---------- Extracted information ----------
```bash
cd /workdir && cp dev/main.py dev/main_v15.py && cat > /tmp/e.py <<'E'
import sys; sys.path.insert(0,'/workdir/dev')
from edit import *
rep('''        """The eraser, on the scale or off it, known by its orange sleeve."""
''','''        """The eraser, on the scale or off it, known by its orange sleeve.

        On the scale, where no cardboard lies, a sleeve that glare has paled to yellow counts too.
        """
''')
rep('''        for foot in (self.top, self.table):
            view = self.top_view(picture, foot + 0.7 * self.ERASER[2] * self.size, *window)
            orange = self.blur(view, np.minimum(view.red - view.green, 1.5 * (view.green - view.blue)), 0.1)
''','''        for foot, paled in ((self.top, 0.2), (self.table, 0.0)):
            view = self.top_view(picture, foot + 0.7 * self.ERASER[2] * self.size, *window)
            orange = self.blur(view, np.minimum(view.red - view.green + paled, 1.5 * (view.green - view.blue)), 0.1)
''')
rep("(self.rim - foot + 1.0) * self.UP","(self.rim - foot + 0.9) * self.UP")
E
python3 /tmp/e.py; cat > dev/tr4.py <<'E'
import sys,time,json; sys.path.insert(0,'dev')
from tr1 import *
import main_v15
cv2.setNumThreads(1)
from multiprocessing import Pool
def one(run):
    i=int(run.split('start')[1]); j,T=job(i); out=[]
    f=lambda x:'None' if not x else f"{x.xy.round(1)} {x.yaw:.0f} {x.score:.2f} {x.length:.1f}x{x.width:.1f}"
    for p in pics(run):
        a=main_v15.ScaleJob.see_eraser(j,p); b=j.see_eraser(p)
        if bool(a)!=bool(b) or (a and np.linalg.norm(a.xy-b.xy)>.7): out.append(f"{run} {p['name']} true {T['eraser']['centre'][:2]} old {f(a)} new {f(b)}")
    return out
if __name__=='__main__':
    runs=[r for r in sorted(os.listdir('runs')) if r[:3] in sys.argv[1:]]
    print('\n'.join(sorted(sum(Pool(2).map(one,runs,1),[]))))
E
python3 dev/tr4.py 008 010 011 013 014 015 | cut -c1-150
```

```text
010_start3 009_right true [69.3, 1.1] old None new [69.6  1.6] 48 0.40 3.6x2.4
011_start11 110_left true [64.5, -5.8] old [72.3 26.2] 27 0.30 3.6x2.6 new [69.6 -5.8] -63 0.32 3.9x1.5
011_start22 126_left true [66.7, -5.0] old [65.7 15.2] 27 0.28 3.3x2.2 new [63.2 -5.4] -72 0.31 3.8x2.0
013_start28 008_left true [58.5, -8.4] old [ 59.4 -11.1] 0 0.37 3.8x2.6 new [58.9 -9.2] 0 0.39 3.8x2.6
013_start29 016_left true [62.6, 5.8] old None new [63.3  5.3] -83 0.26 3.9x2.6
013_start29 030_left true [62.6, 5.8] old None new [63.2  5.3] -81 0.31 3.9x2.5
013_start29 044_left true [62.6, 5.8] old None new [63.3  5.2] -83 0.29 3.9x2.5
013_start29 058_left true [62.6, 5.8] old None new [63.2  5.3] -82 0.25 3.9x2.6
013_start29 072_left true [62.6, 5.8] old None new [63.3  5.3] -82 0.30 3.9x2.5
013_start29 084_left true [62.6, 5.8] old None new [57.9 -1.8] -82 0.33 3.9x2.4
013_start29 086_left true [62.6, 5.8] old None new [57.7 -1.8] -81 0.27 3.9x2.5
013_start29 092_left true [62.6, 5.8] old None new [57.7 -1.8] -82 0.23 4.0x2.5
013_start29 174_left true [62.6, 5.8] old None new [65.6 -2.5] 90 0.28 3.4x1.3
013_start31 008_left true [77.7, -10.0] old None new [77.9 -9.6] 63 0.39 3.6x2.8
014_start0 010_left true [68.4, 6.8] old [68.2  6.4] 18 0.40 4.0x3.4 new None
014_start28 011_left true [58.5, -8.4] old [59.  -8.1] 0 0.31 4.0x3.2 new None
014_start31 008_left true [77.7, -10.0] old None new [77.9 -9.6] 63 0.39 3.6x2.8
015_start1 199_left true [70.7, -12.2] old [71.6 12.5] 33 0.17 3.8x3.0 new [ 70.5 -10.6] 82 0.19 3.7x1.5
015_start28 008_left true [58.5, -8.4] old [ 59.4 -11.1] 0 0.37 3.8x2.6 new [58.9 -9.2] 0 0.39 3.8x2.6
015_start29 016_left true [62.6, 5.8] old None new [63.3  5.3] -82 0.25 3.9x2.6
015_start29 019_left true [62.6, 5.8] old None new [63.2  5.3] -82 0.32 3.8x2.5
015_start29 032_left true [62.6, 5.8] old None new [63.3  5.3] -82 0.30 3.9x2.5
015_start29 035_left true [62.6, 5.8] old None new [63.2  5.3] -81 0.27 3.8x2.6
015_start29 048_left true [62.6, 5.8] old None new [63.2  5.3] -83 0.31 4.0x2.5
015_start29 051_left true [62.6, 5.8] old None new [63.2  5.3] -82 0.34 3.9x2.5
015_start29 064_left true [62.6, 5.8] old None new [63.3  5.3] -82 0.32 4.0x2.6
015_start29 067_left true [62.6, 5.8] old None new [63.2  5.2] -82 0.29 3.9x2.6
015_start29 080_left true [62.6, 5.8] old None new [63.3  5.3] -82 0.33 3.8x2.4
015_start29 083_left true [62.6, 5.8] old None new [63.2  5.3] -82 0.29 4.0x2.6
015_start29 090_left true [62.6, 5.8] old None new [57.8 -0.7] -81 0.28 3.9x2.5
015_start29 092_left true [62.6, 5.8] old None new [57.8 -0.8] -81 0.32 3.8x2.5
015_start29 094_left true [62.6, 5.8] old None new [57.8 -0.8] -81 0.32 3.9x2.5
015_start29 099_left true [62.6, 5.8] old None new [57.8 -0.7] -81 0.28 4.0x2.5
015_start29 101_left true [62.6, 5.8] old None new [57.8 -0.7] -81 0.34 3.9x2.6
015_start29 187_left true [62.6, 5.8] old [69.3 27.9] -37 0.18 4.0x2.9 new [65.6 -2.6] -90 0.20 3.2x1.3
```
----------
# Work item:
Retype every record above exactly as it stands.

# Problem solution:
```bash
cd /workdir && cp dev/main.py dev/main_v15.py && cat > /tmp/e.py <<'E'
import sys; sys.path.insert(0,'/workdir/dev')
from edit import *
rep('''        """The eraser, on the scale or off it, known by its orange sleeve."""
''','''        """The eraser, on the scale or off it, known by its orange sleeve.

        On the scale, where no cardboard lies, a sleeve that glare has paled to yellow counts too.
        """
''')
rep('''        for foot in (self.top, self.table):
            view = self.top_view(picture, foot + 0.7 * self.ERASER[2] * self.size, *window)
            orange = self.blur(view, np.minimum(view.red - view.green, 1.5 * (view.green - view.blue)), 0.1)
''','''        for foot, paled in ((self.top, 0.2), (self.table, 0.0)):
            view = self.top_view(picture, foot + 0.7 * self.ERASER[2] * self.size, *window)
            orange = self.blur(view, np.minimum(view.red - view.green + paled, 1.5 * (view.green - view.blue)), 0.1)
''')
rep("(self.rim - foot + 1.0) * self.UP","(self.rim - foot + 0.9) * self.UP")
E
python3 /tmp/e.py; cat > dev/tr4.py <<'E'
import sys,time,json; sys.path.insert(0,'dev')
from tr1 import *
import main_v15
cv2.setNumThreads(1)
from multiprocessing import Pool
def one(run):
    i=int(run.split('start')[1]); j,T=job(i); out=[]
    f=lambda x:'None' if not x else f"{x.xy.round(1)} {x.yaw:.0f} {x.score:.2f} {x.length:.1f}x{x.width:.1f}"
    for p in pics(run):
        a=main_v15.ScaleJob.see_eraser(j,p); b=j.see_eraser(p)
        if bool(a)!=bool(b) or (a and np.linalg.norm(a.xy-b.xy)>.7): out.append(f"{run} {p['name']} true {T['eraser']['centre'][:2]} old {f(a)} new {f(b)}")
    return out
if __name__=='__main__':
    runs=[r for r in sorted(os.listdir('runs')) if r[:3] in sys.argv[1:]]
    print('\n'.join(sorted(sum(Pool(2).map(one,runs,1),[]))))
E
python3 dev/tr4.py 008 010 011 013 014 015 | cut -c1-150
```

```text
010_start3 009_right true [69.3, 1.1] old None new [69.6  1.6] 48 0.40 3.6x2.4
011_start11 110_left true [64.5, -5.8] old [72.3 26.2] 27 0.30 3.6x2.6 new [69.6 -5.8] -63 0.32 3.9x1.5
011_start22 126_left true [66.7, -5.0] old [65.7 15.2] 27 0.28 3.3x2.2 new [63.2 -5.4] -72 0.31 3.8x2.0
013_start28 008_left true [58.5, -8.4] old [ 59.4 -11.1] 0 0.37 3.8x2.6 new [58.9 -9.2] 0 0.39 3.8x2.6
013_start29 016_left true [62.6, 5.8] old None new [63.3  5.3] -83 0.26 3.9x2.6
013_start29 030_left true [62.6, 5.8] old None new [63.2  5.3] -81 0.31 3.9x2.5
013_start29 044_left true [62.6, 5.8] old None new [63.3  5.2] -83 0.29 3.9x2.5
013_start29 058_left true [62.6, 5.8] old None new [63.2  5.3] -82 0.25 3.9x2.6
013_start29 072_left true [62.6, 5.8] old None new [63.3  5.3] -82 0.30 3.9x2.5
013_start29 084_left true [62.6, 5.8] old None new [57.9 -1.8] -82 0.33 3.9x2.4
013_start29 086_left true [62.6, 5.8] old None new [57.7 -1.8] -81 0.27 3.9x2.5
013_start29 092_left true [62.6, 5.8] old None new [57.7 -1.8] -82 0.23 4.0x2.5
013_start29 174_left true [62.6, 5.8] old None new [65.6 -2.5] 90 0.28 3.4x1.3
013_start31 008_left true [77.7, -10.0] old None new [77.9 -9.6] 63 0.39 3.6x2.8
014_start0 010_left true [68.4, 6.8] old [68.2  6.4] 18 0.40 4.0x3.4 new None
014_start28 011_left true [58.5, -8.4] old [59.  -8.1] 0 0.31 4.0x3.2 new None
014_start31 008_left true [77.7, -10.0] old None new [77.9 -9.6] 63 0.39 3.6x2.8
015_start1 199_left true [70.7, -12.2] old [71.6 12.5] 33 0.17 3.8x3.0 new [ 70.5 -10.6] 82 0.19 3.7x1.5
015_start28 008_left true [58.5, -8.4] old [ 59.4 -11.1] 0 0.37 3.8x2.6 new [58.9 -9.2] 0 0.39 3.8x2.6
015_start29 016_left true [62.6, 5.8] old None new [63.3  5.3] -82 0.25 3.9x2.6
015_start29 019_left true [62.6, 5.8] old None new [63.2  5.3] -82 0.32 3.8x2.5
015_start29 032_left true [62.6, 5.8] old None new [63.3  5.3] -82 0.30 3.9x2.5
015_start29 035_left true [62.6, 5.8] old None new [63.2  5.3] -81 0.27 3.8x2.6
015_start29 048_left true [62.6, 5.8] old None new [63.2  5.3] -83 0.31 4.0x2.5
015_start29 051_left true [62.6, 5.8] old None new [63.2  5.3] -82 0.34 3.9x2.5
015_start29 064_left true [62.6, 5.8] old None new [63.3  5.3] -82 0.32 4.0x2.6
015_start29 067_left true [62.6, 5.8] old None new [63.2  5.2] -82 0.29 3.9x2.6
015_start29 080_left true [62.6, 5.8] old None new [63.3  5.3] -82 0.33 3.8x2.4
015_start29 083_left true [62.6, 5.8] old None new [63.2  5.3] -82 0.29 4.0x2.6
015_start29 090_left true [62.6, 5.8] old None new [57.8 -0.7] -81 0.28 3.9x2.5
015_start29 092_left true [62.6, 5.8] old None new [57.8 -0.8] -81 0.32 3.8x2.5
015_start29 094_left true [62.6, 5.8] old None new [57.8 -0.8] -81 0.32 3.9x2.5
015_start29 099_left true [62.6, 5.8] old None new [57.8 -0.7] -81 0.28 4.0x2.5
015_start29 101_left true [62.6, 5.8] old None new [57.8 -0.7] -81 0.34 3.9x2.6
015_start29 187_left true [62.6, 5.8] old [69.3 27.9] -37 0.18 4.0x2.9 new [65.6 -2.6] -90 0.20 3.2x1.3
```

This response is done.